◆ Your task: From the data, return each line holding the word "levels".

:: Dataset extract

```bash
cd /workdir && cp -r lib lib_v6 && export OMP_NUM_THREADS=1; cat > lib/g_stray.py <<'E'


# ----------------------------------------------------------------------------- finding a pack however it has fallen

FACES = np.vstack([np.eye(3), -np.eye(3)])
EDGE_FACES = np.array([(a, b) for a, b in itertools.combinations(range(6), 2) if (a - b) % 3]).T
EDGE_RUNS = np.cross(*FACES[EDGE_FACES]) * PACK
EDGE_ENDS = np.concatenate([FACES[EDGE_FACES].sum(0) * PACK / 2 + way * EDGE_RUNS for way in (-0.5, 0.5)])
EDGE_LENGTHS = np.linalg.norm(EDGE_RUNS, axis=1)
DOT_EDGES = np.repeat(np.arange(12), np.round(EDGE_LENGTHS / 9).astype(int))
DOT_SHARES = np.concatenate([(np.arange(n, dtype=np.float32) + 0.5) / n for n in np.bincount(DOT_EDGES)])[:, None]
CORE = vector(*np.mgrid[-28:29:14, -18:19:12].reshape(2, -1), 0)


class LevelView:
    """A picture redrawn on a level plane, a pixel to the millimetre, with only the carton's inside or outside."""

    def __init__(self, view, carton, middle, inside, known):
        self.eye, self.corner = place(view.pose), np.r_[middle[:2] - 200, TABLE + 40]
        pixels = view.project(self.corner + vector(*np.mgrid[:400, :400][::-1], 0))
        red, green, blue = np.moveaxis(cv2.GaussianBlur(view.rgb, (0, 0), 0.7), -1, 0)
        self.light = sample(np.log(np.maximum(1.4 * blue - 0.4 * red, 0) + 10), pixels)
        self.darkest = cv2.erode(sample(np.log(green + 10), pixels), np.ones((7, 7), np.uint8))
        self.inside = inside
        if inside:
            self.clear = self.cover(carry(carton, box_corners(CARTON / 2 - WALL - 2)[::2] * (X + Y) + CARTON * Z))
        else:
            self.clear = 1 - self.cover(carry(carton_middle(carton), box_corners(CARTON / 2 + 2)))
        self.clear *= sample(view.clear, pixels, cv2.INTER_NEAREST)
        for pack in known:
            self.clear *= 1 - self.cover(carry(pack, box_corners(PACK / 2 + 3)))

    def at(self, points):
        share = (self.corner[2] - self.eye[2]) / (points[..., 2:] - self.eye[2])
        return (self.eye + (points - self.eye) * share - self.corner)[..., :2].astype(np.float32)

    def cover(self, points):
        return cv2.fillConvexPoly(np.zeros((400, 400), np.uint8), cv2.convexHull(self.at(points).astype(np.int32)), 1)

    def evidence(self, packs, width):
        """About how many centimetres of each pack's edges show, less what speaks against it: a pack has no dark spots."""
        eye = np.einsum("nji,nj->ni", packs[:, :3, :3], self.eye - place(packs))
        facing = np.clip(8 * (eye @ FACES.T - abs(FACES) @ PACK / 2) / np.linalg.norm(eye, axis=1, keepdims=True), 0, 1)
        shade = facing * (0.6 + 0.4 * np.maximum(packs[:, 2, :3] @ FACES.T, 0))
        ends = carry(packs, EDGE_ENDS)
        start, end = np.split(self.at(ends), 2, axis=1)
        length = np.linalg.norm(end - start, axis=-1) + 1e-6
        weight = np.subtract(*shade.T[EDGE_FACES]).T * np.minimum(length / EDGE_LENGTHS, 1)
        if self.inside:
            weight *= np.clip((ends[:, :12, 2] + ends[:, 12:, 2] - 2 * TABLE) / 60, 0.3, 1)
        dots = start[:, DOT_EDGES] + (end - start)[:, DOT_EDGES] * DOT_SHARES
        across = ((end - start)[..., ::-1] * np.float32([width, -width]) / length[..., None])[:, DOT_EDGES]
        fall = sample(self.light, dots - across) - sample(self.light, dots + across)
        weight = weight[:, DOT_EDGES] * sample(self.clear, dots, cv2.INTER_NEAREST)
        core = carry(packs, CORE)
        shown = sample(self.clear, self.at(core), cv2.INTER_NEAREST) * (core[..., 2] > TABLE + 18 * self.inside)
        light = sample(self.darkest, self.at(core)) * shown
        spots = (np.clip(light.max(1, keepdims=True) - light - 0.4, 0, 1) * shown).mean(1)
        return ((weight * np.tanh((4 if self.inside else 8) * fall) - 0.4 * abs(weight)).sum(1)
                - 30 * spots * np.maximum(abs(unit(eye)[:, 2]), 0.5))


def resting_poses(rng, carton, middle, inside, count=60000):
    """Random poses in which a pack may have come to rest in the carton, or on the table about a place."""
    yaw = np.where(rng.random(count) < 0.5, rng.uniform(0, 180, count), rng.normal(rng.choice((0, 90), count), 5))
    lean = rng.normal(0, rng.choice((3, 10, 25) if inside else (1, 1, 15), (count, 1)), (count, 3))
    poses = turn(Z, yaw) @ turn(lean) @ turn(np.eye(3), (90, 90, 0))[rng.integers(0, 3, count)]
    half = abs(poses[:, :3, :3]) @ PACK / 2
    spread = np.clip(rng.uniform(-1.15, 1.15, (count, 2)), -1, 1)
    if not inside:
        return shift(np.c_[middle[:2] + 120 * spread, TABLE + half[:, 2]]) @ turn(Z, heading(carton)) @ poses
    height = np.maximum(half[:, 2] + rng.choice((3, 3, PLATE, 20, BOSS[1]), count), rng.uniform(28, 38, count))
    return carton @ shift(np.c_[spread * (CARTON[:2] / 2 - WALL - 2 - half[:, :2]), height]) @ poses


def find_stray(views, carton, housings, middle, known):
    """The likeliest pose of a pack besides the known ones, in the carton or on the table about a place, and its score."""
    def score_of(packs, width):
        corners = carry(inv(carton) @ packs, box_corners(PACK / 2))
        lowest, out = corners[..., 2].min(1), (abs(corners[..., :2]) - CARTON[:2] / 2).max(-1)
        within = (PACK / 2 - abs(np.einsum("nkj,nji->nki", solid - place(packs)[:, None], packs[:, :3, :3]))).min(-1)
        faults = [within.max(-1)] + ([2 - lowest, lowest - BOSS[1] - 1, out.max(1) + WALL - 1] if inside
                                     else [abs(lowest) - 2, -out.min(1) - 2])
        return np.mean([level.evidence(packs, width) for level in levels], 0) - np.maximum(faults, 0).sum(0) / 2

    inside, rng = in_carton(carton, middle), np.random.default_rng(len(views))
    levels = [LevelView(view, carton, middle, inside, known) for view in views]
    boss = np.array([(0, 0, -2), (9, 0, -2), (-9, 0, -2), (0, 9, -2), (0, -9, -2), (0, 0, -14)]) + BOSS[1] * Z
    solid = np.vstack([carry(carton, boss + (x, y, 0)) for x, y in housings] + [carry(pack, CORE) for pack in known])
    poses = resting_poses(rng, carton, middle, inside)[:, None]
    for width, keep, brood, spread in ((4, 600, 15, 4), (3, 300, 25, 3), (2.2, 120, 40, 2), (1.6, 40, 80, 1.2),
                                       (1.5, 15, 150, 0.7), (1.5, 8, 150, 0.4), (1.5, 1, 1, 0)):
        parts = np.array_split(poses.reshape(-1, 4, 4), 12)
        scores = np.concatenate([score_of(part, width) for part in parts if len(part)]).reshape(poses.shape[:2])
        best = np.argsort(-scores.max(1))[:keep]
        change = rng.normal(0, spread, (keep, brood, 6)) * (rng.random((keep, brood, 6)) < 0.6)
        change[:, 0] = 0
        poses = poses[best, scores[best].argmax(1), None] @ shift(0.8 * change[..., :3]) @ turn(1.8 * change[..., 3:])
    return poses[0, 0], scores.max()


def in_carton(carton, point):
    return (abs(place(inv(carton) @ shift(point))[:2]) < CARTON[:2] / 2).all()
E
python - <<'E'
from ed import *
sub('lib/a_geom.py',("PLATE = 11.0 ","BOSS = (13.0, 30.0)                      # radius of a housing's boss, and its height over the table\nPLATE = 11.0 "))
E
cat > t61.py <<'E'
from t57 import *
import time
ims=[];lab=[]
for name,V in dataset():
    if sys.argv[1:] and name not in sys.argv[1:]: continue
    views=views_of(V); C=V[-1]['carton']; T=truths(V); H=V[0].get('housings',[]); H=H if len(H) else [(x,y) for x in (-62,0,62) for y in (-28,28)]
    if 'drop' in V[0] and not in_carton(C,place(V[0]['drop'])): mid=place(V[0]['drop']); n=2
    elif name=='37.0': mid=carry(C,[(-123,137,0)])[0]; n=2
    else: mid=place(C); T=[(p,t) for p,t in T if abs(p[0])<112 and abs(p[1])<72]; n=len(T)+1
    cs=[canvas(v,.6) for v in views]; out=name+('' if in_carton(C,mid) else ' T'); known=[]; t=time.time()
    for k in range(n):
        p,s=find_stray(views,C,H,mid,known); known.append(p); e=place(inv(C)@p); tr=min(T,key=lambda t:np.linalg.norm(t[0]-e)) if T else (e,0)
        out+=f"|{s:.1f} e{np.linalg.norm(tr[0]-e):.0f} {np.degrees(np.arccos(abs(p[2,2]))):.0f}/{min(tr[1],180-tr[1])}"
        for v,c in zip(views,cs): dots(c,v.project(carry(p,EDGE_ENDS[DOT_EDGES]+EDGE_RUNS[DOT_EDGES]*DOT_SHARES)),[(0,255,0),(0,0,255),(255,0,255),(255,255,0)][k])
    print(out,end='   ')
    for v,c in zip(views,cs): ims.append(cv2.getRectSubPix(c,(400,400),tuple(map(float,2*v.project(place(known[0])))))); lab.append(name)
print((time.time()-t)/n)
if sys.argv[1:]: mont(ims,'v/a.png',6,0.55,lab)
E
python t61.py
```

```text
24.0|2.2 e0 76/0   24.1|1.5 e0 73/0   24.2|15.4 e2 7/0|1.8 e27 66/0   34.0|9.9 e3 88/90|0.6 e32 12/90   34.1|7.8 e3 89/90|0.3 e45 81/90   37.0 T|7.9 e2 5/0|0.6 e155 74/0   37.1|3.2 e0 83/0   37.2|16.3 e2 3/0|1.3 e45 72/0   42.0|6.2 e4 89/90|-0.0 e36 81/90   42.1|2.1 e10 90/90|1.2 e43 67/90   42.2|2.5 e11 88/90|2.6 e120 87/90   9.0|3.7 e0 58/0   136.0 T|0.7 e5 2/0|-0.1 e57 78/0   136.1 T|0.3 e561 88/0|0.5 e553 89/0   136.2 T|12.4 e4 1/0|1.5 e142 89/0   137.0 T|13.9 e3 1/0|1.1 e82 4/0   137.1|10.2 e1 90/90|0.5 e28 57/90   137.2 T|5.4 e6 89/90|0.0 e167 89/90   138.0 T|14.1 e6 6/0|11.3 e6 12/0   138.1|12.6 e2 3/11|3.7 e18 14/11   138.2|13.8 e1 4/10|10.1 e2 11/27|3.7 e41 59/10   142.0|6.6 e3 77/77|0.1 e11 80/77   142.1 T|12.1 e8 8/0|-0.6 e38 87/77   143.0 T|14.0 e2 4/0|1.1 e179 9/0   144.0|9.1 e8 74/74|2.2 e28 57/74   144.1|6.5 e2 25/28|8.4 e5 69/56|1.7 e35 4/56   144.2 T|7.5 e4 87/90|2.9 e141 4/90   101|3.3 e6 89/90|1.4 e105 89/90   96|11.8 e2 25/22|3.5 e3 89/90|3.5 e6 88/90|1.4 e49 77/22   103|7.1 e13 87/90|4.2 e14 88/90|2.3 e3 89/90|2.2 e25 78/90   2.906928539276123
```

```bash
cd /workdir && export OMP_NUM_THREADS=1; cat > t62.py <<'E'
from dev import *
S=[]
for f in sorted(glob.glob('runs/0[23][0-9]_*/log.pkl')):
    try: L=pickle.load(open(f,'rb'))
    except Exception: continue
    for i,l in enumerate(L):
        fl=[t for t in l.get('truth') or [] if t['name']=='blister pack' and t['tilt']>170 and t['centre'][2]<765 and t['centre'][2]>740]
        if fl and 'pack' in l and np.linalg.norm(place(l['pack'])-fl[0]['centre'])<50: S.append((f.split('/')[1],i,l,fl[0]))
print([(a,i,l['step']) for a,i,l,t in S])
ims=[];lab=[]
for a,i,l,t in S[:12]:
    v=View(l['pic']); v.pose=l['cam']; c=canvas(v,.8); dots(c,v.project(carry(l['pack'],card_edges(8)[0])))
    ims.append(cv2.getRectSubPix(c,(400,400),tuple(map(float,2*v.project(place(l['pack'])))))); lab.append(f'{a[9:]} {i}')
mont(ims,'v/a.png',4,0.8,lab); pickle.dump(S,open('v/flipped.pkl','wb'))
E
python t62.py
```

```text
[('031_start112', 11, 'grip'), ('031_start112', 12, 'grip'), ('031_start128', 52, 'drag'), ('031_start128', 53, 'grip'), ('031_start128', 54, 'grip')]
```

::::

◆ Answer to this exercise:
        return np.mean([level.evidence(packs, width) for level in levels], 0) - np.maximum(faults, 0).sum(0) / 2
    levels = [LevelView(view, carton, middle, inside, known) for view in views]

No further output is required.